In 1987 Rowe had a sister school relationship with Drewsey School in Harney County, Oregon. The sister school relationship was established because two teachers, one in each school, were sisters. The sisters wanted rural and urban students to understand one another, and sought approval from the respective boards of trustees.

===High schools (9-12)===

| Name | Location | Opened | Mascot | Colors | Students |
|---|---|---|---|---|---|
| Adrienne C. Nelson High School | Damascus | 2021 | Hawk | Black/White | 1,104 |
| Clackamas High School | Clackamas | 1957 | Cavalier | Red/Black | 1,535 |
| Milwaukie High School | Milwaukie | 1907 | Mustang | Maroon/Gold | 1,217* |
| Milwaukie Academy of the Arts | Milwaukie | 2007 | Mustang | Purple/Yellow | N/A |
| New Urban High School | Oak Grove | 2003 | Phoenix | Purple/Red | 61 |
| Rex Putnam High School | Oak Grove | 1963 | Kingsmen | Green/Yellow | 1,162 |

====Professional technical center====
- Sabin-Schellenberg Center

====High school programs====
- PACE (Parenting, Academics, Careers & Employment)

===Charter schools===
- Cascade Heights Public Charter School (K-8)
- Clackamas Middle College (9-12)
- Clackamas Web Academy (1-12)
- Milwaukie Academy of the Arts (9-12)
- New Urban High School (9-12)

===Closed schools===
- Milwaukie Junior High School (closed 2008)
- John McLoughlin Middle School (closed 2003) - Building now houses the Sabin-Schellenberg Professional Technical Center (South Campus)
- Wichita Elementary School (closed 2010)
- Sunrise Middle School (Closed 2010)
- Campbell Elementary School (closed 2011)
- Clackamas Elementary School (closed 2011)
- Concord Elementary School (closed 2014)

==School Board==
The North Clackamas School District Board of Directors consists of seven local citizens, elected at large for four-year terms. The board's responsibility is to represent the community in giving direction and developing policies for the operation of the district, establishing educational goals and objectives, adopting a budget to carry out the programs of the district, and evaluating the programs of the district. The District Superintendent is Dr. Shay James.

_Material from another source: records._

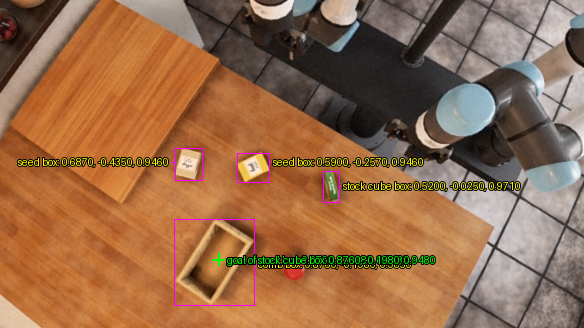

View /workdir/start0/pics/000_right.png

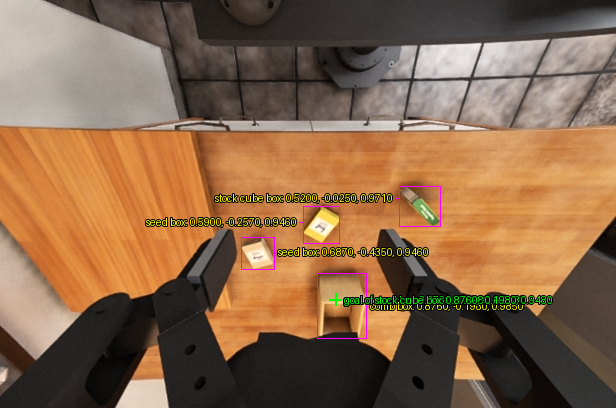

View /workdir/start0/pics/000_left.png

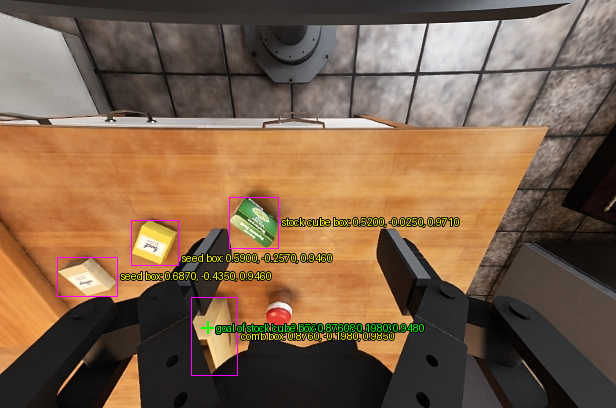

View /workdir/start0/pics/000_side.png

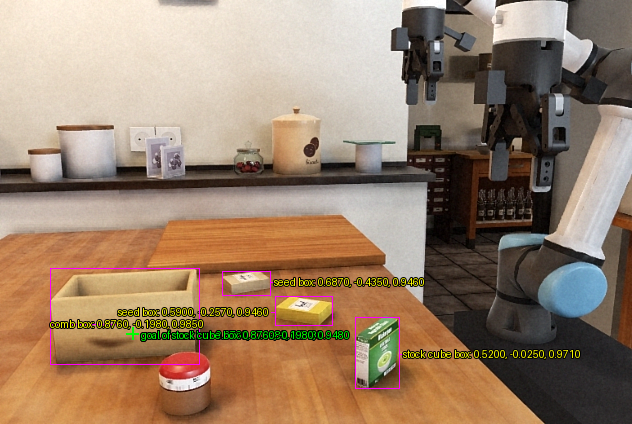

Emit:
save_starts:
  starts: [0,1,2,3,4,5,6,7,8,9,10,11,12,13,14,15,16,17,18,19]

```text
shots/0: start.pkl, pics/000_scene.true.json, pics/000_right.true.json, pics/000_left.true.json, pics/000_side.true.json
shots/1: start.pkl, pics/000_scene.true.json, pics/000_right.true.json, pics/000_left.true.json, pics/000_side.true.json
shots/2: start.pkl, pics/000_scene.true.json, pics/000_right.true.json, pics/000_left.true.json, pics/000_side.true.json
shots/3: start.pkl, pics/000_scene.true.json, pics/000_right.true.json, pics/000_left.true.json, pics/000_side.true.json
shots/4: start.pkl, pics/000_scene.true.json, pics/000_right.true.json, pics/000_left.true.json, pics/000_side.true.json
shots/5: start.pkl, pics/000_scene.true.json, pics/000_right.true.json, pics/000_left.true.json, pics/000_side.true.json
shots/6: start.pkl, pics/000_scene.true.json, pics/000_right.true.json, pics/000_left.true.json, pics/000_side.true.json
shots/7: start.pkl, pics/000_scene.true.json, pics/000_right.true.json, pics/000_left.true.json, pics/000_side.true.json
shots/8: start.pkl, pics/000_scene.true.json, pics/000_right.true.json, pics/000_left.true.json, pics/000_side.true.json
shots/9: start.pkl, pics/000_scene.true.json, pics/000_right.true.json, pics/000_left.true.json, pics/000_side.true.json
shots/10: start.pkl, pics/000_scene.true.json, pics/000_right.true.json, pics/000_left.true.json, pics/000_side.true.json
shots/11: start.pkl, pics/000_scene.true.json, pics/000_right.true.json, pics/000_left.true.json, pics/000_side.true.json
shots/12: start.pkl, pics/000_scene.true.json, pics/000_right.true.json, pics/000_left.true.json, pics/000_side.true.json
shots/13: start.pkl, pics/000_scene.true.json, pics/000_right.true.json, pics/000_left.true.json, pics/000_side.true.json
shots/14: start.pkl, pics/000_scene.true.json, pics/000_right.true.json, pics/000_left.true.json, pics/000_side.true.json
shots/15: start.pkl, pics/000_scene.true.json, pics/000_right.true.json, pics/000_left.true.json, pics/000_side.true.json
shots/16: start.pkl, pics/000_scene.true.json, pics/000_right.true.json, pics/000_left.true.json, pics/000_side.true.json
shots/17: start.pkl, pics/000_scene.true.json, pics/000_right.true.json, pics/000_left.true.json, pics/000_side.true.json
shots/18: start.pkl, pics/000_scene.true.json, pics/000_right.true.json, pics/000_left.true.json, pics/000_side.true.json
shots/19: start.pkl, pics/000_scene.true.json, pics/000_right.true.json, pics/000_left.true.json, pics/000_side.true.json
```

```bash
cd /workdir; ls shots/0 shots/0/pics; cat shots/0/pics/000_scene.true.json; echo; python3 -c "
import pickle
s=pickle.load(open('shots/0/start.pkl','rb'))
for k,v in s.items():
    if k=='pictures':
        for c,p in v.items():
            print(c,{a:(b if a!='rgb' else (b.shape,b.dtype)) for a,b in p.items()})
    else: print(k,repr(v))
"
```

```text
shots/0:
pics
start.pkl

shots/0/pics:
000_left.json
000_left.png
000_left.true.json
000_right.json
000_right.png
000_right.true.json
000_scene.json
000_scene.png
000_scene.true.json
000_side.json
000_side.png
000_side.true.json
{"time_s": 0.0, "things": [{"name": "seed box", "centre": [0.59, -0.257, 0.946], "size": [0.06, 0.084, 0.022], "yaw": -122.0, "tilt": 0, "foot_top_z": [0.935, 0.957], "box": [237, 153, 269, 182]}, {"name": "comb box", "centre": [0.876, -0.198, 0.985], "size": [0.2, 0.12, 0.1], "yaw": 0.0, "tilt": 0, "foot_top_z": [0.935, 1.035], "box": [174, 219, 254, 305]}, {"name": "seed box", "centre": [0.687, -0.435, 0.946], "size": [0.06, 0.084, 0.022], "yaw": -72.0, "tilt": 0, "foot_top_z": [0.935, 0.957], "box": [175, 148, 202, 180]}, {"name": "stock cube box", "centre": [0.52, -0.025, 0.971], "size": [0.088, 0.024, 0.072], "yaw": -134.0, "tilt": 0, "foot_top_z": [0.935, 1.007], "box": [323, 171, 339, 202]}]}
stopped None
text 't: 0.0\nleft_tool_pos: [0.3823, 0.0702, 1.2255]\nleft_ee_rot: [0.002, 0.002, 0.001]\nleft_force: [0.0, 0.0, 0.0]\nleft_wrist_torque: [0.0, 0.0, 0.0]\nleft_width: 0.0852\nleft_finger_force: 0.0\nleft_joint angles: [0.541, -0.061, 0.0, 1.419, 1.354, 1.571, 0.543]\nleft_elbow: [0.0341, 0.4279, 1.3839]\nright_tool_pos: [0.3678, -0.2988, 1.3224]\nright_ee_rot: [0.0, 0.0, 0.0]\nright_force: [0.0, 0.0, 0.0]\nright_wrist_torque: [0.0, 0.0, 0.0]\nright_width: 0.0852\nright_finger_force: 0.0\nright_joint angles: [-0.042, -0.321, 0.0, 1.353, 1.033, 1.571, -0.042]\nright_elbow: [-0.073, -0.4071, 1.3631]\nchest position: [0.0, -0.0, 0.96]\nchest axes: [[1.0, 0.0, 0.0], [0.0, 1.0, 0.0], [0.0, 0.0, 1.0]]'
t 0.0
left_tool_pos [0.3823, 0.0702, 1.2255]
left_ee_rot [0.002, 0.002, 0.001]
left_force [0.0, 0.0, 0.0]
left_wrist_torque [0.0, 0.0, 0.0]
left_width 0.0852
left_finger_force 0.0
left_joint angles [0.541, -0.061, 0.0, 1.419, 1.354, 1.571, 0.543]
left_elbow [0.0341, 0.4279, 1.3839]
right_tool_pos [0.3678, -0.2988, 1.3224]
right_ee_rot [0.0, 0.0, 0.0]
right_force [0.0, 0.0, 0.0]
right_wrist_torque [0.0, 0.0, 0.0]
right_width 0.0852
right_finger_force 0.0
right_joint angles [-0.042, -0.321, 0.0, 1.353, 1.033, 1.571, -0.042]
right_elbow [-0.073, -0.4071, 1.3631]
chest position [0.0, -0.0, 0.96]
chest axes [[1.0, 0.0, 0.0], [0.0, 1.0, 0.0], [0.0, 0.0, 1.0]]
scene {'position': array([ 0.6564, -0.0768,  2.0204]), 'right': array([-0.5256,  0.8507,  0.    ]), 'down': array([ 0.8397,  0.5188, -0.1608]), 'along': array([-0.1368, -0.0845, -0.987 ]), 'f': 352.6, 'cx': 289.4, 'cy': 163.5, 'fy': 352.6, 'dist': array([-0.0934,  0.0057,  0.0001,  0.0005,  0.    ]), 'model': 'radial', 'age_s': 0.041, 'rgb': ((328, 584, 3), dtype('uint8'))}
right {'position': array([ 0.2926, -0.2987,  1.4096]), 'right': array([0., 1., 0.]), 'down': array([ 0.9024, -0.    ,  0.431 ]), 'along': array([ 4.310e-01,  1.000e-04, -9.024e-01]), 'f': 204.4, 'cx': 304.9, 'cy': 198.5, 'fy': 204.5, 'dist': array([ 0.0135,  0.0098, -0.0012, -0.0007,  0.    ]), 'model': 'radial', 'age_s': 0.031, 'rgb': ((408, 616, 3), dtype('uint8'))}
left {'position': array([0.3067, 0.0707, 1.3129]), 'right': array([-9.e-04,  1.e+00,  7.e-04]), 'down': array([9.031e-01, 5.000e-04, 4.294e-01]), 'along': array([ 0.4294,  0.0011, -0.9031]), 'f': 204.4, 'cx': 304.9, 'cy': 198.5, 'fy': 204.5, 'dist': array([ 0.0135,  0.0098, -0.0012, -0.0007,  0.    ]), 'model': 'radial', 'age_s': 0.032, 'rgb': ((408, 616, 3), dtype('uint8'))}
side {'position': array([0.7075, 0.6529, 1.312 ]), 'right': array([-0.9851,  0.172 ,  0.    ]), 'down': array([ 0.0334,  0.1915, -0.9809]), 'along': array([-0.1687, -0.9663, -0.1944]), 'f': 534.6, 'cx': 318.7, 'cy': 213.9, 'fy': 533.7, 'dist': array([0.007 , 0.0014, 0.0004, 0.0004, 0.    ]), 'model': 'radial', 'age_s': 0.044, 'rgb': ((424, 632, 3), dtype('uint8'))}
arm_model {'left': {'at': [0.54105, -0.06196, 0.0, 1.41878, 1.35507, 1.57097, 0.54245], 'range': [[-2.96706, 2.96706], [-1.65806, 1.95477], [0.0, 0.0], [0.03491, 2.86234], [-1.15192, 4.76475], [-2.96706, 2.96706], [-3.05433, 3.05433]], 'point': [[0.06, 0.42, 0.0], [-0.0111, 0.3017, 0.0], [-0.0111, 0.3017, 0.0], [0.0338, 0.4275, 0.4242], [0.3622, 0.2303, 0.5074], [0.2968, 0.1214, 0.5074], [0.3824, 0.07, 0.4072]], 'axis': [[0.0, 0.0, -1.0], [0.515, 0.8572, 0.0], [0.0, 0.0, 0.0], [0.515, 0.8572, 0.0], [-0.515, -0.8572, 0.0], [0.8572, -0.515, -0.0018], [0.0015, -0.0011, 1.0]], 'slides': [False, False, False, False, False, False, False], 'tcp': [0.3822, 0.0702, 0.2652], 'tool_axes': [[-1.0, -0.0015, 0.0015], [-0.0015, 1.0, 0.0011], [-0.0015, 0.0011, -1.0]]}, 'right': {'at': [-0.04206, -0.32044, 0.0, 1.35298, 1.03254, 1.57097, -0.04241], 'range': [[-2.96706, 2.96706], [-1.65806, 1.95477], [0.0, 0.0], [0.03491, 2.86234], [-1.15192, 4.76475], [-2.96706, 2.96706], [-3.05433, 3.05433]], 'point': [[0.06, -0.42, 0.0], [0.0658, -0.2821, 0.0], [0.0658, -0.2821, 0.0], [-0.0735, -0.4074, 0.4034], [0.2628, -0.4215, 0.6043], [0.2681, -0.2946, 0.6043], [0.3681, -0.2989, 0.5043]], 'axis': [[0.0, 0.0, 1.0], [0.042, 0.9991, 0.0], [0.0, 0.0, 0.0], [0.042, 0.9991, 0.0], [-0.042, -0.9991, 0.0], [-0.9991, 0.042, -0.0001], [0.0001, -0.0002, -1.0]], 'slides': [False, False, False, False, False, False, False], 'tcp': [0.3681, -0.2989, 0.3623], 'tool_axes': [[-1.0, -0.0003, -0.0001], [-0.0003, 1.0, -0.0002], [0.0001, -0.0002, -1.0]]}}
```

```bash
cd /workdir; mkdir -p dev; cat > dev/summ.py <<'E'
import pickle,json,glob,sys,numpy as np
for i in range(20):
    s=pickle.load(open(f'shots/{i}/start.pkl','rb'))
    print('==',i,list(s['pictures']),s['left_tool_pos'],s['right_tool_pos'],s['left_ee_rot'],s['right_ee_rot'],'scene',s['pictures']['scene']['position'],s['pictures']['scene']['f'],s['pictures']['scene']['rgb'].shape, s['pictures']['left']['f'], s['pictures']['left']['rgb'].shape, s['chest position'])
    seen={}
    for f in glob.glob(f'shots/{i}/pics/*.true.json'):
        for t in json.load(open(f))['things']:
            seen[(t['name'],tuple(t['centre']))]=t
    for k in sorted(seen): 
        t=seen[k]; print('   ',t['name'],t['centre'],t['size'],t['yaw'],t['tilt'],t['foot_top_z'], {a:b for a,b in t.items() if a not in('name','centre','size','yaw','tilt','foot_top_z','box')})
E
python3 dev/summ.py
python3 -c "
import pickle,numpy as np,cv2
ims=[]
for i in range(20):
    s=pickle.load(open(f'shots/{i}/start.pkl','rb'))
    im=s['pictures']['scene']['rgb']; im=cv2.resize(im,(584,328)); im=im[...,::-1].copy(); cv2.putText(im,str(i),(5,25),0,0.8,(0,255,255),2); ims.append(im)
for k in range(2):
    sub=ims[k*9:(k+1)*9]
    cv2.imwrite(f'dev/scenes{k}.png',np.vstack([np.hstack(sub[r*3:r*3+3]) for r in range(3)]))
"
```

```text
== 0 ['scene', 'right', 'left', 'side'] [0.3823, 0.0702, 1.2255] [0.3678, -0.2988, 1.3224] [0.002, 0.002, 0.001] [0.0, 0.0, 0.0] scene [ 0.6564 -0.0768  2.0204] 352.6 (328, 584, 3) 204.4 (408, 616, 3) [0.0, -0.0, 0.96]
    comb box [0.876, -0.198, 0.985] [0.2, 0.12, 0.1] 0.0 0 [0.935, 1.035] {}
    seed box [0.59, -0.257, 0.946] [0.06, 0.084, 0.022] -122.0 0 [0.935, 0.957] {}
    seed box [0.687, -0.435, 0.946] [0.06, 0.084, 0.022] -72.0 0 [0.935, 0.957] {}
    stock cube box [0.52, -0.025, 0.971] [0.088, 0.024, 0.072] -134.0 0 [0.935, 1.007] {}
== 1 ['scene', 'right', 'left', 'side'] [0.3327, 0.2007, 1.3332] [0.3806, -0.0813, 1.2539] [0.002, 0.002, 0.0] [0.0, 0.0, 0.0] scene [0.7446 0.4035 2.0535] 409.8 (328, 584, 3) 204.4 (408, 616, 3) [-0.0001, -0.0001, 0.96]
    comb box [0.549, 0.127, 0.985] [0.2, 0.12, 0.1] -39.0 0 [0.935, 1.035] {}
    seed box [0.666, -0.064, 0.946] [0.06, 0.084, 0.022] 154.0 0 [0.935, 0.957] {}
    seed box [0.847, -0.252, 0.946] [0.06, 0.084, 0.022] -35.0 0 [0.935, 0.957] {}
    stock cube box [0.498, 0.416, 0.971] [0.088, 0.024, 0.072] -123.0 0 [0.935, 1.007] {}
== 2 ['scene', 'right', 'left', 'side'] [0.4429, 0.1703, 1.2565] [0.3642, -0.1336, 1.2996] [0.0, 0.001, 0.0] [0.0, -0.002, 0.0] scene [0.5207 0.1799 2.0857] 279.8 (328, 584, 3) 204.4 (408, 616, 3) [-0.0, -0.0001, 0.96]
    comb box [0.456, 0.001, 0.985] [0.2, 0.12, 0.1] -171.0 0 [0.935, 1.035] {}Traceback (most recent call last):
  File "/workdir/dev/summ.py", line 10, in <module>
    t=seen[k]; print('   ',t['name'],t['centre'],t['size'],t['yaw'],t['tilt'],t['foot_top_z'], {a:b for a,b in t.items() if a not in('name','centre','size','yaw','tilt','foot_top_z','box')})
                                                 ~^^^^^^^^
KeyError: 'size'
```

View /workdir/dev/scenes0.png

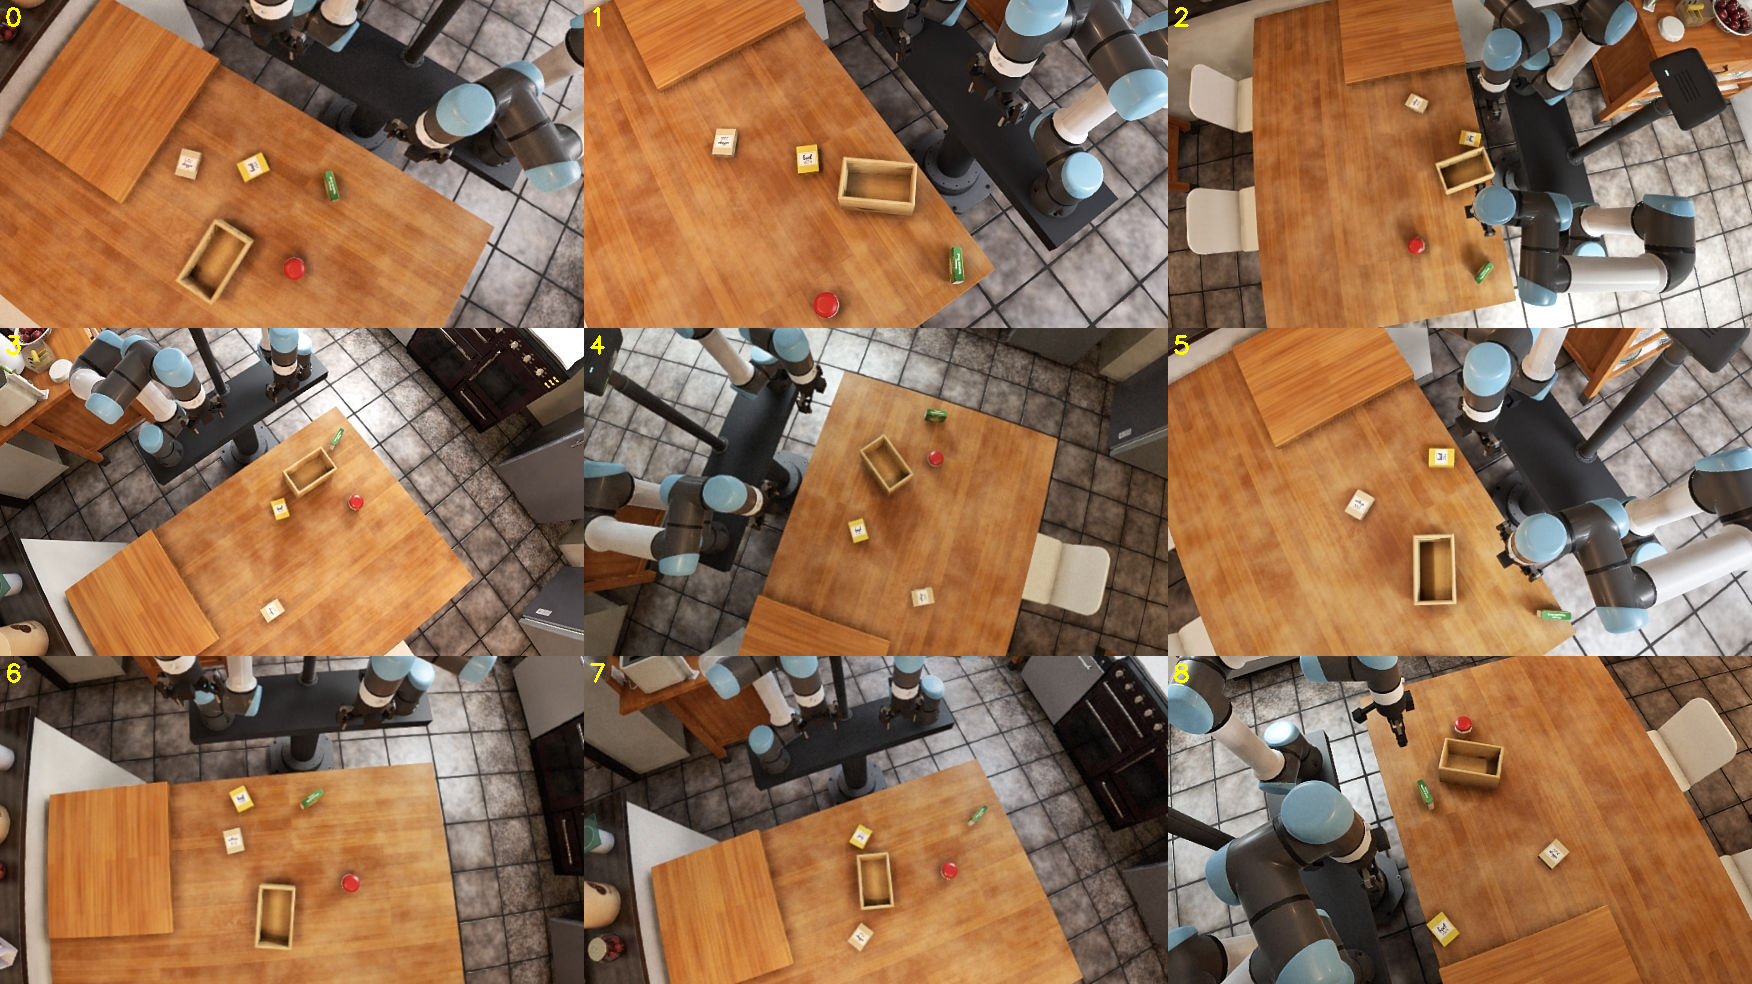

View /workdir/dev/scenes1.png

The current board of directors consists of:

| Position | Name | Term ends |
|---|---|---|
| 1 | Paul Kemp | 2027 |
| 2 | Jena Beneloga | 2027 |
| 3 | Glenn Wachter | 2027 |
| 4 | Tory McVay | 2029 |
| 5 | Samantha Tamtreng | 2029 |
| 6 | April Olson | 2029 |
| 7 | April Dobson | 2027 |

===Controversy===
In late 2022, following disruptions of a board meeting by parents claiming reverse discrimination and accusing the district having a pro-LGBTQ bias, meetings were moved online. Board member at the time Libra Forde stated that many parents no longer felt safe attending the meetings in person.